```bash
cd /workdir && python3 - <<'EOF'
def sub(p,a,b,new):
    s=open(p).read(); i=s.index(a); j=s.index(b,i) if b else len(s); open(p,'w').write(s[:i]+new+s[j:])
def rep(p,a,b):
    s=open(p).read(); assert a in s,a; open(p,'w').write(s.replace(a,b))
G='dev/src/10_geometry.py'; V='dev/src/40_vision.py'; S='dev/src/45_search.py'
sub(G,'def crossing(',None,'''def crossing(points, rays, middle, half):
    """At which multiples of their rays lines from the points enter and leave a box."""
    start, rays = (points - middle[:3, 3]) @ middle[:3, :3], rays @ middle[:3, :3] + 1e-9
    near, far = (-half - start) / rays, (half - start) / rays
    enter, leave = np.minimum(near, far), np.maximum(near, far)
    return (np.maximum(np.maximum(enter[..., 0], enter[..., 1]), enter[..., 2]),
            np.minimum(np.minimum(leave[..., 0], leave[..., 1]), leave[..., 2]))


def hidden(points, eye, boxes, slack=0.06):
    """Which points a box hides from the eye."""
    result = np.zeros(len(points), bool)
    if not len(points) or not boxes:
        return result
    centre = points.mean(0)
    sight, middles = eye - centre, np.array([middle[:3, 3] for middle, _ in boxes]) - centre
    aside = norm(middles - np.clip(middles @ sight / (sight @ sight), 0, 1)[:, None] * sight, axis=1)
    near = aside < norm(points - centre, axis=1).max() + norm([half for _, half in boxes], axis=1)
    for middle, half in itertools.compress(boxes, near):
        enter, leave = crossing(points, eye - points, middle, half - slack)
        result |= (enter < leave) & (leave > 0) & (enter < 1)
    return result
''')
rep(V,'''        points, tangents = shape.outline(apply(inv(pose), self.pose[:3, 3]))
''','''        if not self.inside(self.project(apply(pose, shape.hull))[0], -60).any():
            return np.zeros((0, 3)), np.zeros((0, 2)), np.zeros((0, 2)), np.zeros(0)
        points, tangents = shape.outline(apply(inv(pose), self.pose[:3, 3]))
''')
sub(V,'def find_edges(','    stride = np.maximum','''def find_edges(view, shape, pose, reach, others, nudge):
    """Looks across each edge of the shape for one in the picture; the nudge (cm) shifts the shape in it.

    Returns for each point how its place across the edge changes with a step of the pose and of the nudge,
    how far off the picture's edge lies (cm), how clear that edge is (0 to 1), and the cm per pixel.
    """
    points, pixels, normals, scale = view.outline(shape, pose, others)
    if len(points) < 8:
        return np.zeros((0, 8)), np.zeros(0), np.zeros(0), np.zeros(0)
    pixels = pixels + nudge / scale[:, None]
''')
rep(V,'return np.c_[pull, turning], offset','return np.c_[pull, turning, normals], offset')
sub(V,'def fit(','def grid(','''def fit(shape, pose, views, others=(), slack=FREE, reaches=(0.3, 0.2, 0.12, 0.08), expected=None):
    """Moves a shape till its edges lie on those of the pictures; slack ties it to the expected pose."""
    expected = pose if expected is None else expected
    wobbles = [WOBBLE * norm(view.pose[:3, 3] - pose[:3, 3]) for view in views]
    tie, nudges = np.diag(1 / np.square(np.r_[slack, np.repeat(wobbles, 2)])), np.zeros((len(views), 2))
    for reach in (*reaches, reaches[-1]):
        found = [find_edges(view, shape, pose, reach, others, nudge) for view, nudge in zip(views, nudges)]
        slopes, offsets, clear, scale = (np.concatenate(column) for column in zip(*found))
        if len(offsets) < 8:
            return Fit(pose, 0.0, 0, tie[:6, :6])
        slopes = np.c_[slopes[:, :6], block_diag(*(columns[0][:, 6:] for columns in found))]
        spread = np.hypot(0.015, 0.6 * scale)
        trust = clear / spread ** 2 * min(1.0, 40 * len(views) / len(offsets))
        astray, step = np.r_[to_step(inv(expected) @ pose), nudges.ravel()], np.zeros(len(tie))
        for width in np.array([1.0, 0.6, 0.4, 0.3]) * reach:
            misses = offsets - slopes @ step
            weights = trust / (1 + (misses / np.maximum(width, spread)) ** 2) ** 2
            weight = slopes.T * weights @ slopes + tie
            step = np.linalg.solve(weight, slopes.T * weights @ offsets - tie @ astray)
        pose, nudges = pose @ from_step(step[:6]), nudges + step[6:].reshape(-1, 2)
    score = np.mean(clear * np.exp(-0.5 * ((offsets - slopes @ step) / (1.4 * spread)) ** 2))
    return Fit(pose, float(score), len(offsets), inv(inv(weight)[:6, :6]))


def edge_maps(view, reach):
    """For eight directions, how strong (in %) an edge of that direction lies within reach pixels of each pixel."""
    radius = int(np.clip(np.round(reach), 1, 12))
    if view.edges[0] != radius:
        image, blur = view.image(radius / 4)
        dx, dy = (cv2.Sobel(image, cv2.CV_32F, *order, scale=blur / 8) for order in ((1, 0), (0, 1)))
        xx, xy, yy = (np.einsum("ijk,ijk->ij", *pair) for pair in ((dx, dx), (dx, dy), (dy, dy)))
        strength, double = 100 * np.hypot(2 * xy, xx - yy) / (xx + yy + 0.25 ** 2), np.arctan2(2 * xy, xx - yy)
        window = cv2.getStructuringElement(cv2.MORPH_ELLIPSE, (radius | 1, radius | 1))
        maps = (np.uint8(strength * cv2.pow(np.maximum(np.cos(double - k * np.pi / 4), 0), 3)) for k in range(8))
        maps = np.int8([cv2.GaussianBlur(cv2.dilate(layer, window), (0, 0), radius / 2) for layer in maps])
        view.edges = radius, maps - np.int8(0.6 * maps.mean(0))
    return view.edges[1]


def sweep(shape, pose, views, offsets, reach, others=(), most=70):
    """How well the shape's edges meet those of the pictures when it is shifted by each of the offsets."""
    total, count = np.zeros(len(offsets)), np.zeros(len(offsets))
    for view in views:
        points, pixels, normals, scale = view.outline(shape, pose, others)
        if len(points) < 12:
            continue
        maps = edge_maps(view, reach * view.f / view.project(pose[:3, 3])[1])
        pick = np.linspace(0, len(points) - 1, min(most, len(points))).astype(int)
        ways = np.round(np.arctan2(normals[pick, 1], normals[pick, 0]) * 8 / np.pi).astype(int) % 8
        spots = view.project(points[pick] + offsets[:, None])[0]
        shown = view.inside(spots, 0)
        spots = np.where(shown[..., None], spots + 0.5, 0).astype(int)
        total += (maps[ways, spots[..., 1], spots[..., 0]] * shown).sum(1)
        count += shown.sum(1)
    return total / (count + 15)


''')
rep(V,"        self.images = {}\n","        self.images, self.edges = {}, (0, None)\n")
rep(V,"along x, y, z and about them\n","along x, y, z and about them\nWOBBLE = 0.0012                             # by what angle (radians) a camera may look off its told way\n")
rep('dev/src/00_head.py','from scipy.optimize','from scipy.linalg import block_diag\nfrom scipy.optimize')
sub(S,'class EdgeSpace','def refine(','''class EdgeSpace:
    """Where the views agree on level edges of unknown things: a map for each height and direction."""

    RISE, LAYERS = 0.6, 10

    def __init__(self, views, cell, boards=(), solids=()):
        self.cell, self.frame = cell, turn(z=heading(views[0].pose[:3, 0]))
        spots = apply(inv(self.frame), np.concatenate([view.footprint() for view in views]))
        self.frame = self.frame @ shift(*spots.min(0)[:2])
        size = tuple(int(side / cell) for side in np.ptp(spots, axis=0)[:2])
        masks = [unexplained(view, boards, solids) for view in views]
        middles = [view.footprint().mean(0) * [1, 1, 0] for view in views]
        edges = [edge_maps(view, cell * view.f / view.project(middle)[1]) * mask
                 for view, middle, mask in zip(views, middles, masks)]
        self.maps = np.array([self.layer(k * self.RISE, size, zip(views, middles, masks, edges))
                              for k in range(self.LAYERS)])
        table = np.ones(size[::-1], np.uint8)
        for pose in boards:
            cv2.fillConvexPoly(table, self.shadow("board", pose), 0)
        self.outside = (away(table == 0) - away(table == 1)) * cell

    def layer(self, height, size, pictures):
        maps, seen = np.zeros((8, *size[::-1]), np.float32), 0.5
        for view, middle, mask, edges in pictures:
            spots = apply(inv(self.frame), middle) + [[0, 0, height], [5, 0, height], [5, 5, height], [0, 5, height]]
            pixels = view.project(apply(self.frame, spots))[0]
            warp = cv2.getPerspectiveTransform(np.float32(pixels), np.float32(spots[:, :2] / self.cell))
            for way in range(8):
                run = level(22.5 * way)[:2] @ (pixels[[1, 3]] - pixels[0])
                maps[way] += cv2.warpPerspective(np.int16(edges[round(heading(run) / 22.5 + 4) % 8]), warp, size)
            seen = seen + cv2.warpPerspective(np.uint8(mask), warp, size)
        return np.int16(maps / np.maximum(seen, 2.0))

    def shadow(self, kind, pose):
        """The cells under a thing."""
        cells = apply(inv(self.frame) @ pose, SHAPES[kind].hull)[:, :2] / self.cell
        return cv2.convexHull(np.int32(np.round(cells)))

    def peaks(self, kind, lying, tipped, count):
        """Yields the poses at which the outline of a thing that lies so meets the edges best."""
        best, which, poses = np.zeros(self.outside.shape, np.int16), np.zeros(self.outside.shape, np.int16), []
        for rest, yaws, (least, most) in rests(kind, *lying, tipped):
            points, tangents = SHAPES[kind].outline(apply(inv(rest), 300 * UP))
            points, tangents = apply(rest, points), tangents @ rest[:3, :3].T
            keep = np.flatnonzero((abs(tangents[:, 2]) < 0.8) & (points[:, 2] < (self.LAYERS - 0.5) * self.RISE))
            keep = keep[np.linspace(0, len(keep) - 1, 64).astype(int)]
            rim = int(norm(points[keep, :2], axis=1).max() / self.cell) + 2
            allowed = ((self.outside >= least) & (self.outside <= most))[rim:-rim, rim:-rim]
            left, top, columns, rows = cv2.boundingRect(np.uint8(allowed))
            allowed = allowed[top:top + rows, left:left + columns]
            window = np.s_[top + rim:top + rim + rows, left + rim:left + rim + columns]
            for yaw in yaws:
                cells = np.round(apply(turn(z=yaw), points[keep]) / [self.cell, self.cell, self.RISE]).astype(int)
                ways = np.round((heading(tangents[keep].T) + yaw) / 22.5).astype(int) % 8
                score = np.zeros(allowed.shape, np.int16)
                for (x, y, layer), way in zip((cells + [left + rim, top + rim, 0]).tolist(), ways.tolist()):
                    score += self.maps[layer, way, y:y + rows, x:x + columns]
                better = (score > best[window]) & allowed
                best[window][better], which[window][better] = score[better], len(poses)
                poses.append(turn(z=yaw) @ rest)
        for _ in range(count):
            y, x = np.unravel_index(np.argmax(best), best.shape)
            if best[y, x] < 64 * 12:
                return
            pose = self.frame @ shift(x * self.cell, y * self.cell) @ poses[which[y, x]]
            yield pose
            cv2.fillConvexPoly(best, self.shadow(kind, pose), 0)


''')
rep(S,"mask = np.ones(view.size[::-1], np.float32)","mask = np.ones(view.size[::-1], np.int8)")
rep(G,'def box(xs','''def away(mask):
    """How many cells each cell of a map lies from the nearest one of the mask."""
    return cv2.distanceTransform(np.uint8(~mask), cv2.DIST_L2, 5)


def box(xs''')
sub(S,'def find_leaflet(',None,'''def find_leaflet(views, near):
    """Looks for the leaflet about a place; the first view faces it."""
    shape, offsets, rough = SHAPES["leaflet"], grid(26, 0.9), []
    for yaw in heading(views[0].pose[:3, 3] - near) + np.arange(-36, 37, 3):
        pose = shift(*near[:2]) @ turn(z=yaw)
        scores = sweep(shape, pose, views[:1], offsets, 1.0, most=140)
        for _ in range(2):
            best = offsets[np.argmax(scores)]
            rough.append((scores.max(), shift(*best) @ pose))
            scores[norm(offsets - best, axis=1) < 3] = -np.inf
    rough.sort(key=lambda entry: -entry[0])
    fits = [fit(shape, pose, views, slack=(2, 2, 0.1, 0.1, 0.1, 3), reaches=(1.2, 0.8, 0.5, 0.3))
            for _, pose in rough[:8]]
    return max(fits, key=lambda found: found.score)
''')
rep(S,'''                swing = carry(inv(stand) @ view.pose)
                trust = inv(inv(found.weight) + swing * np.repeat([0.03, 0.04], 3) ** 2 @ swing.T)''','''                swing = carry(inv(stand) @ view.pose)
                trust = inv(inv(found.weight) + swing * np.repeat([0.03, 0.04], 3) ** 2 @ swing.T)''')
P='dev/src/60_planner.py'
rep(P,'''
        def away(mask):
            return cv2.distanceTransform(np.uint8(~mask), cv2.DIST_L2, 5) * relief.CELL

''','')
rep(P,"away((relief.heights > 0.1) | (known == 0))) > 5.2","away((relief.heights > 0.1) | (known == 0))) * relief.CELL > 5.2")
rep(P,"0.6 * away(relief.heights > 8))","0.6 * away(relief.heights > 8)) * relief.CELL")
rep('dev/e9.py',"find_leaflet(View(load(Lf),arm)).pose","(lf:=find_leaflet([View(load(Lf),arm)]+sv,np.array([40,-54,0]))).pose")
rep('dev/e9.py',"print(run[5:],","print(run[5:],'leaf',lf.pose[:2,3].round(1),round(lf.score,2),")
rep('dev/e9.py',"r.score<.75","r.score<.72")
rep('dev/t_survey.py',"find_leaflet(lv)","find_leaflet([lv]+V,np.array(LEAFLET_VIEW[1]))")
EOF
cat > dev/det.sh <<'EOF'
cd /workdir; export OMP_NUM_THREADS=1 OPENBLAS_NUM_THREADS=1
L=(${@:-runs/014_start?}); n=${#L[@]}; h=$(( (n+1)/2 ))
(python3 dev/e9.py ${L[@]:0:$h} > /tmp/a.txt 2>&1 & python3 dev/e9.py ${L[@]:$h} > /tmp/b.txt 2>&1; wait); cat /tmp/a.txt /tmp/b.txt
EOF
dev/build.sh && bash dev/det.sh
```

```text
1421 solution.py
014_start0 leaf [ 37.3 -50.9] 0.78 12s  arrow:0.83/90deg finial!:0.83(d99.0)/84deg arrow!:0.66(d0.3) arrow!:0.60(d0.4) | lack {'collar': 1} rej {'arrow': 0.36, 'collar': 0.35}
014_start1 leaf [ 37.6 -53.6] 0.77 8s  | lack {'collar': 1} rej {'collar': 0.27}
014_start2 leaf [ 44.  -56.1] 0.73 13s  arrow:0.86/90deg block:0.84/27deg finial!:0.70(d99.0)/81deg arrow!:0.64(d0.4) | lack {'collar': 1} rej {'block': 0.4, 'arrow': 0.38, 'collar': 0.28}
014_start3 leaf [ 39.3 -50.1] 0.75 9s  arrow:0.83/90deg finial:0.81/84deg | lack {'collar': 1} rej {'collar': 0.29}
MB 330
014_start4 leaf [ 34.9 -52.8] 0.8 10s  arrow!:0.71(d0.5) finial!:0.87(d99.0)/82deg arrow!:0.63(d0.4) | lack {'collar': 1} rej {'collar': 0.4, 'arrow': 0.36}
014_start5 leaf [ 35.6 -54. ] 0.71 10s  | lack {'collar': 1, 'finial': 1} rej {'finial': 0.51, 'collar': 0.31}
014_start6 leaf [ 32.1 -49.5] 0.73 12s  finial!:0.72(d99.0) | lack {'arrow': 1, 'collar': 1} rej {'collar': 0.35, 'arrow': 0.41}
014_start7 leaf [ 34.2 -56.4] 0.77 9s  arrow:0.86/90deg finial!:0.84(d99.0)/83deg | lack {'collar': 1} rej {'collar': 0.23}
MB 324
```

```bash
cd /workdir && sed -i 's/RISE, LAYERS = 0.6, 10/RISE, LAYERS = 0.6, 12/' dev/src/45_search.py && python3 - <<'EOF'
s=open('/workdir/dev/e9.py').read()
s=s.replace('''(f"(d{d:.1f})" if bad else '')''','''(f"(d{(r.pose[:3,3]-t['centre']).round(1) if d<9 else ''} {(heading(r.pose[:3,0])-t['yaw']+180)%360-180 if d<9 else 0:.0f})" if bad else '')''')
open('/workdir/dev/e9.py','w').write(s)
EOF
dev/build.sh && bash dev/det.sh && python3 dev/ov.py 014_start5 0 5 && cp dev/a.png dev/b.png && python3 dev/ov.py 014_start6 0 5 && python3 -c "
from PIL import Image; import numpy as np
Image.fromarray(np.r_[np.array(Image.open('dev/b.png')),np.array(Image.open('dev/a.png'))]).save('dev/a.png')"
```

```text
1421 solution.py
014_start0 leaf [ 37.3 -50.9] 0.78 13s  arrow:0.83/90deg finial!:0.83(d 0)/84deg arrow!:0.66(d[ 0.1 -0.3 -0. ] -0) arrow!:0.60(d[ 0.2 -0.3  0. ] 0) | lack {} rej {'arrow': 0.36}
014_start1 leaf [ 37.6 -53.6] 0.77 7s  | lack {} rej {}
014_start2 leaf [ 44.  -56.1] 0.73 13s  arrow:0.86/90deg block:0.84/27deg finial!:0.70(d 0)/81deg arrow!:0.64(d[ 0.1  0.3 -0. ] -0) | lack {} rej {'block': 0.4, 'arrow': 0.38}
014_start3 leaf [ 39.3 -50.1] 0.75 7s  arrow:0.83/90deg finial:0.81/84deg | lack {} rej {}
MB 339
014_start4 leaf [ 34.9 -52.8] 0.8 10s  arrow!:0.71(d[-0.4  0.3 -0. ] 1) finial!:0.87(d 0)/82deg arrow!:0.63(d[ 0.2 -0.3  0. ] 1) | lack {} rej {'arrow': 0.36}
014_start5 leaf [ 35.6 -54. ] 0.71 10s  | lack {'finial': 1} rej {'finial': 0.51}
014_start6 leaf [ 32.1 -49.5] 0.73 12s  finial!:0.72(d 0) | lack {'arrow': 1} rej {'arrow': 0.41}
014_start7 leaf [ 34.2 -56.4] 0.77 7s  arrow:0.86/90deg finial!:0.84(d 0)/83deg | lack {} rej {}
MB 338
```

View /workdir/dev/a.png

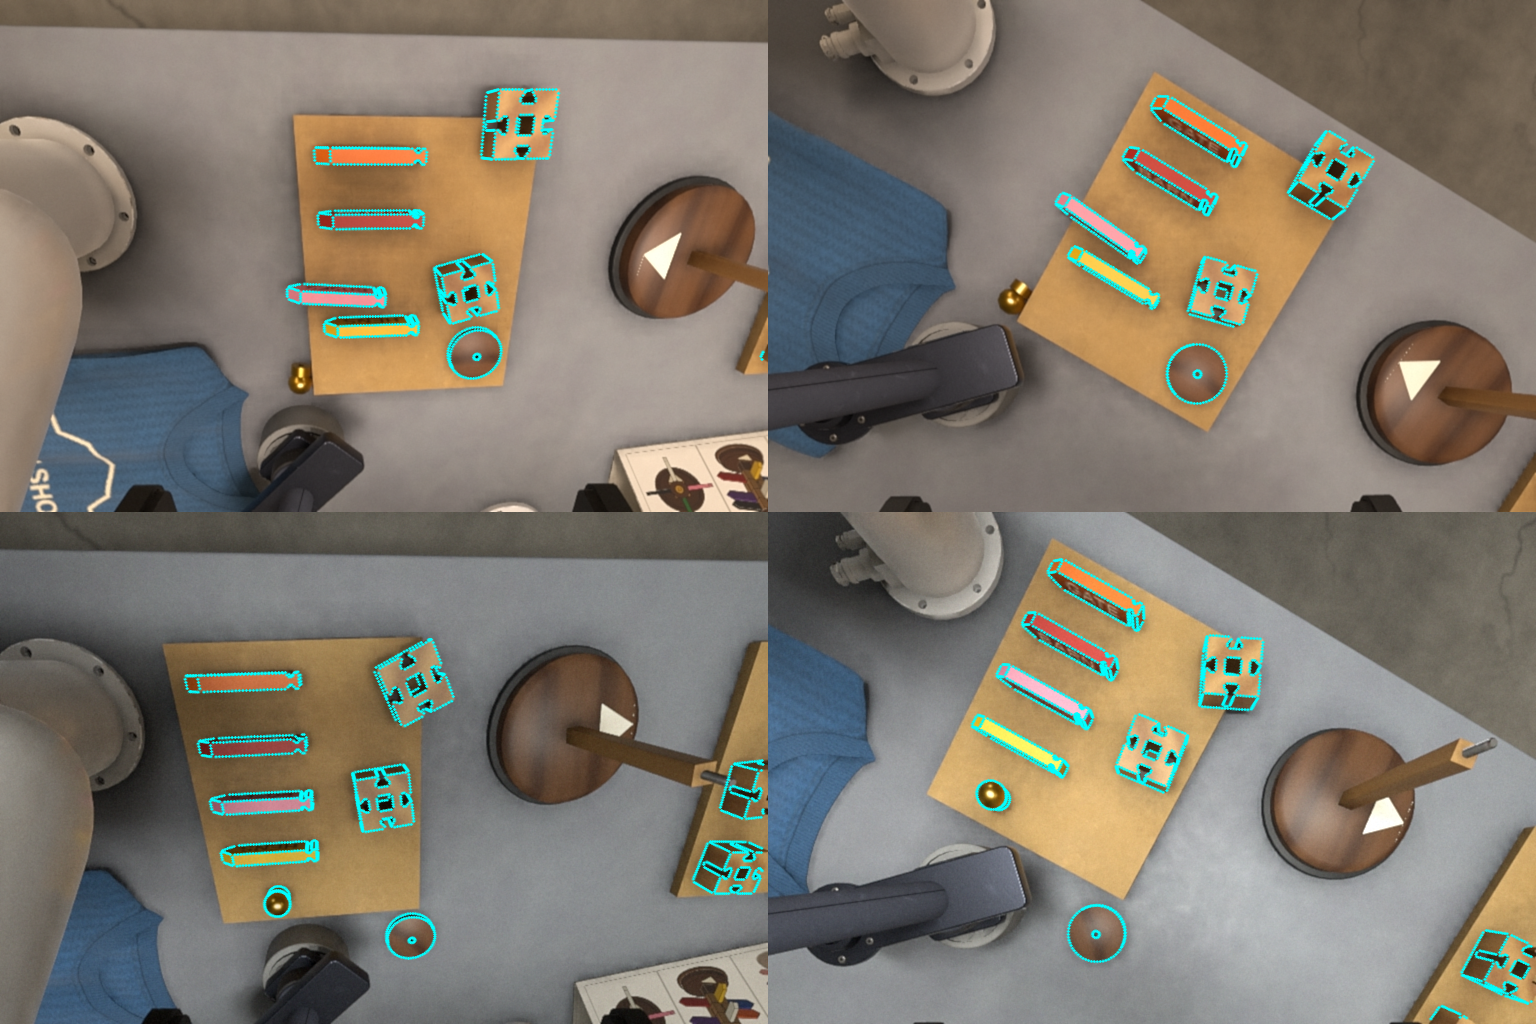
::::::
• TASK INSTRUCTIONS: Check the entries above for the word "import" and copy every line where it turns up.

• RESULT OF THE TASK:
rep('dev/src/00_head.py','from scipy.optimize','from scipy.linalg import block_diag\nfrom scipy.optimize')
from PIL import Image; import numpy as np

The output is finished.